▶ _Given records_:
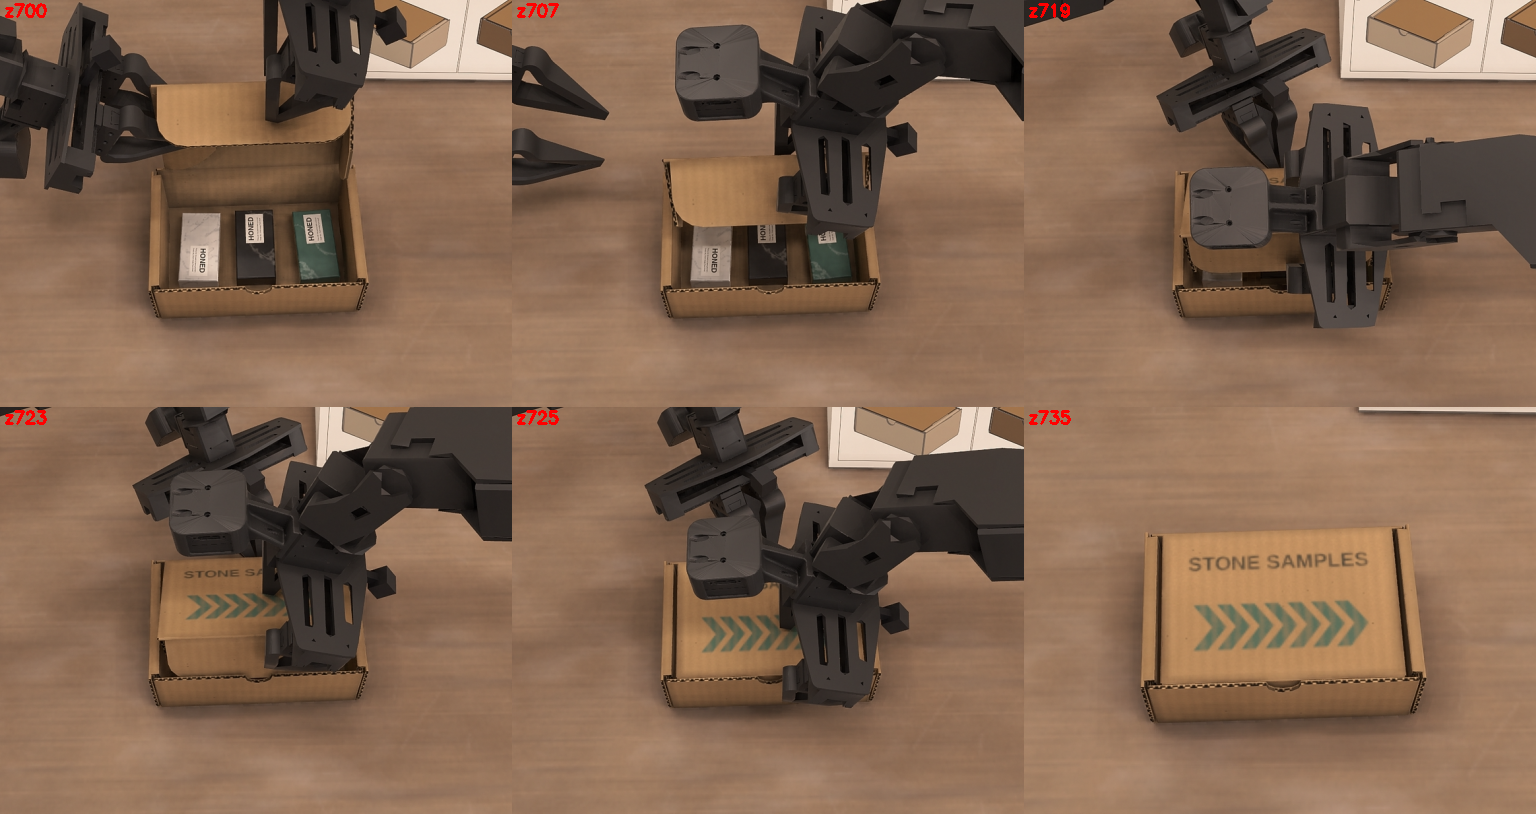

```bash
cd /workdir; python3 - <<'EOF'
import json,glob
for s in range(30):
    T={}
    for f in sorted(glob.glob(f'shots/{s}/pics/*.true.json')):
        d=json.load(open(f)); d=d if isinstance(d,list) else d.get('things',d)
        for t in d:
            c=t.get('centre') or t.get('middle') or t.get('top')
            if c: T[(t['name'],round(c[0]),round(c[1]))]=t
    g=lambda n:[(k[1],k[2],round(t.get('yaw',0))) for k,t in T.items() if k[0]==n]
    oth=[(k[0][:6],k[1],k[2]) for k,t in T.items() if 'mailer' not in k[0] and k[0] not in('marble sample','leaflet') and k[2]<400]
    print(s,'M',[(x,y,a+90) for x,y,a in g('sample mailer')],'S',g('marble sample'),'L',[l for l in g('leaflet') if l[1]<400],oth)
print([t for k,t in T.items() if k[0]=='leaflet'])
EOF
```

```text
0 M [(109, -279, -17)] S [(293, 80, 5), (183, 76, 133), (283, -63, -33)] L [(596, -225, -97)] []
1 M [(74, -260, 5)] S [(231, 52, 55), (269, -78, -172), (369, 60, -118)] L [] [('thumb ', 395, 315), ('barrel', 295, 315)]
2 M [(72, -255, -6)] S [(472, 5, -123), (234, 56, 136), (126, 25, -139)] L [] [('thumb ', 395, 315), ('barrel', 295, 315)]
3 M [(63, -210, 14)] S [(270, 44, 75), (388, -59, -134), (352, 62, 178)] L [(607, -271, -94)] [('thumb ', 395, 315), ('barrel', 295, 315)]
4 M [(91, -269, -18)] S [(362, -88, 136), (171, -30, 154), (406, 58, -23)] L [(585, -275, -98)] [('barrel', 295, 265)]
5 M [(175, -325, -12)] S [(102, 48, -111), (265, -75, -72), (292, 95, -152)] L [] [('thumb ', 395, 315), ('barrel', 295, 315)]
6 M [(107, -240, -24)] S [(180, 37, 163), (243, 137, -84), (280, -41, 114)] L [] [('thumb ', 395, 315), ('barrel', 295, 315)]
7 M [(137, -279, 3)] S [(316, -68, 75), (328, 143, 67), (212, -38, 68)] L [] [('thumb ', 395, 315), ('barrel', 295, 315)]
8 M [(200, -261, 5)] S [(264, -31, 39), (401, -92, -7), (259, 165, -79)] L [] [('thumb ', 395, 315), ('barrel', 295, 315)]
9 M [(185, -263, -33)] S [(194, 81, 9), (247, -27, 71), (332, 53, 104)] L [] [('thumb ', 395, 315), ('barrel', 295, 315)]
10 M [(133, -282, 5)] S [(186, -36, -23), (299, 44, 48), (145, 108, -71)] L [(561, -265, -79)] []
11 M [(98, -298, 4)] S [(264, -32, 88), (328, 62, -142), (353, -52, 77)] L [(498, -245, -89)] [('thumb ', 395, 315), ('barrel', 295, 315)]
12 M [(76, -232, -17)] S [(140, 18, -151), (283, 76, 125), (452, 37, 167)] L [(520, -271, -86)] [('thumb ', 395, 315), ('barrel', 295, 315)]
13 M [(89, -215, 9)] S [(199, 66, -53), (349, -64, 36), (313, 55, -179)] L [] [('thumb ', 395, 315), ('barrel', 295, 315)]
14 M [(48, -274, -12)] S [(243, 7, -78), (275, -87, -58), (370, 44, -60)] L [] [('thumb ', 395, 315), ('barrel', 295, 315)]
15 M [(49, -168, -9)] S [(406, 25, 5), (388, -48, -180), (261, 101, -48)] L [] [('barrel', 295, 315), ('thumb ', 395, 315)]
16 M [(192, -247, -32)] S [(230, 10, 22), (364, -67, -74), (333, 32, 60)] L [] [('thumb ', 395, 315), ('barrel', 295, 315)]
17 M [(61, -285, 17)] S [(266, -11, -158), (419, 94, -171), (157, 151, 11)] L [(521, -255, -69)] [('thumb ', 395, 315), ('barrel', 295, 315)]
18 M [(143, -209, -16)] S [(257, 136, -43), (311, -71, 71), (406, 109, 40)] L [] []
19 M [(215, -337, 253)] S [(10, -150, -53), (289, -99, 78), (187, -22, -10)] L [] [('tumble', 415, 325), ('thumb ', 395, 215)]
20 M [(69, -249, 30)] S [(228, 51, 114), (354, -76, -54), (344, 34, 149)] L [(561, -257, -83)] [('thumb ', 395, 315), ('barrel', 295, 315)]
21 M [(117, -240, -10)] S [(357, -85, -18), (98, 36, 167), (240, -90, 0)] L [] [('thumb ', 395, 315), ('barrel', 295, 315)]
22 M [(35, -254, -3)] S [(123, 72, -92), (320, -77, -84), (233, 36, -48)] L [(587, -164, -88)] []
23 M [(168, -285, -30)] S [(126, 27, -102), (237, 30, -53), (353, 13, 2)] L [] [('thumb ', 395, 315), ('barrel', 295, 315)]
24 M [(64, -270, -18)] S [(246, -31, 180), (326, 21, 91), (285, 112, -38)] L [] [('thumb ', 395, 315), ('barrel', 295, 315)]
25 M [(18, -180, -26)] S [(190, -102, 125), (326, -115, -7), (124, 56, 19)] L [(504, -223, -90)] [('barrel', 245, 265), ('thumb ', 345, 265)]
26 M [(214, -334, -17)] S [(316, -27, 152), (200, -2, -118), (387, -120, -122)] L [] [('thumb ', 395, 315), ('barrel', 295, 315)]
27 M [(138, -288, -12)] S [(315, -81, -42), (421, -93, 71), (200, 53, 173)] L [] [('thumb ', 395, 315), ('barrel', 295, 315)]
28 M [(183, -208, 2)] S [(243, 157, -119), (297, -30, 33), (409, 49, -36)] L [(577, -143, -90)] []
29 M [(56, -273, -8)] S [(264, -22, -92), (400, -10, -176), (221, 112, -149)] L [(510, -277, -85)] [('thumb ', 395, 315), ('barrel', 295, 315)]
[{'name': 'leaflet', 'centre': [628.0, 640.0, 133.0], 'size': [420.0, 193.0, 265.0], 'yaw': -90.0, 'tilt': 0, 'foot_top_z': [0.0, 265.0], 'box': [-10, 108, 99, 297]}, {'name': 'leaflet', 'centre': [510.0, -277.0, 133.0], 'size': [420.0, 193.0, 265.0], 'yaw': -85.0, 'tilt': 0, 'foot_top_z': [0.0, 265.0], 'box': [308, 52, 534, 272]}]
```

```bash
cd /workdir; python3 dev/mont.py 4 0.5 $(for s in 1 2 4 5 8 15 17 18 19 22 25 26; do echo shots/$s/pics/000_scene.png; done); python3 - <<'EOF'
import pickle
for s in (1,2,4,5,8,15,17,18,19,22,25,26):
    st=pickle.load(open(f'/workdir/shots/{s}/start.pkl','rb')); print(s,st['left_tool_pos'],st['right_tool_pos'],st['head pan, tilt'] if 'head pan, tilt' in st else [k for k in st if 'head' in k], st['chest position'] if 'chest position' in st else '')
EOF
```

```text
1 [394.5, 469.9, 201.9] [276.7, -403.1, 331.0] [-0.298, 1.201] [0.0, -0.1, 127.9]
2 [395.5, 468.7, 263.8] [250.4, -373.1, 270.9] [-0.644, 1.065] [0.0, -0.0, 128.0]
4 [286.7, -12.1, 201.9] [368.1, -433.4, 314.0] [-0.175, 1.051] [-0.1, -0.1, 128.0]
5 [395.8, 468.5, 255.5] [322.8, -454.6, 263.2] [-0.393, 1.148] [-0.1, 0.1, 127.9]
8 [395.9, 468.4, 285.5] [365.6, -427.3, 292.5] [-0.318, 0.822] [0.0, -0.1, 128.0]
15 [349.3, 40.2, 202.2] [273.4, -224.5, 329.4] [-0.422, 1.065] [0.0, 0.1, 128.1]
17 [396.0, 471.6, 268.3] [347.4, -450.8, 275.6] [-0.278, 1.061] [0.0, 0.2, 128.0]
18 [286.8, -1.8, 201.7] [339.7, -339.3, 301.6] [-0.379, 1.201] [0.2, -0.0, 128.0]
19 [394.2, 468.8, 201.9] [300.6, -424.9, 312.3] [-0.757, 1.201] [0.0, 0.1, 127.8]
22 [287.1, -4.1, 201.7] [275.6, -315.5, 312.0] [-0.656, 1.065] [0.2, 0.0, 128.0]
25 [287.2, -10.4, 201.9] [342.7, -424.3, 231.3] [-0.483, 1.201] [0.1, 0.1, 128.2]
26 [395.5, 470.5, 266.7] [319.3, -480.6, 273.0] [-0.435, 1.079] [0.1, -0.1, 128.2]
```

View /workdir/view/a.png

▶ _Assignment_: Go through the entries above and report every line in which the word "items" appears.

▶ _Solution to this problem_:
    g=lambda n:[(k[1],k[2],round(t.get('yaw',0))) for k,t in T.items() if k[0]==n]
    oth=[(k[0][:6],k[1],k[2]) for k,t in T.items() if 'mailer' not in k[0] and k[0] not in('marble sample','leaflet') and k[2]<400]
print([t for k,t in T.items() if k[0]=='leaflet'])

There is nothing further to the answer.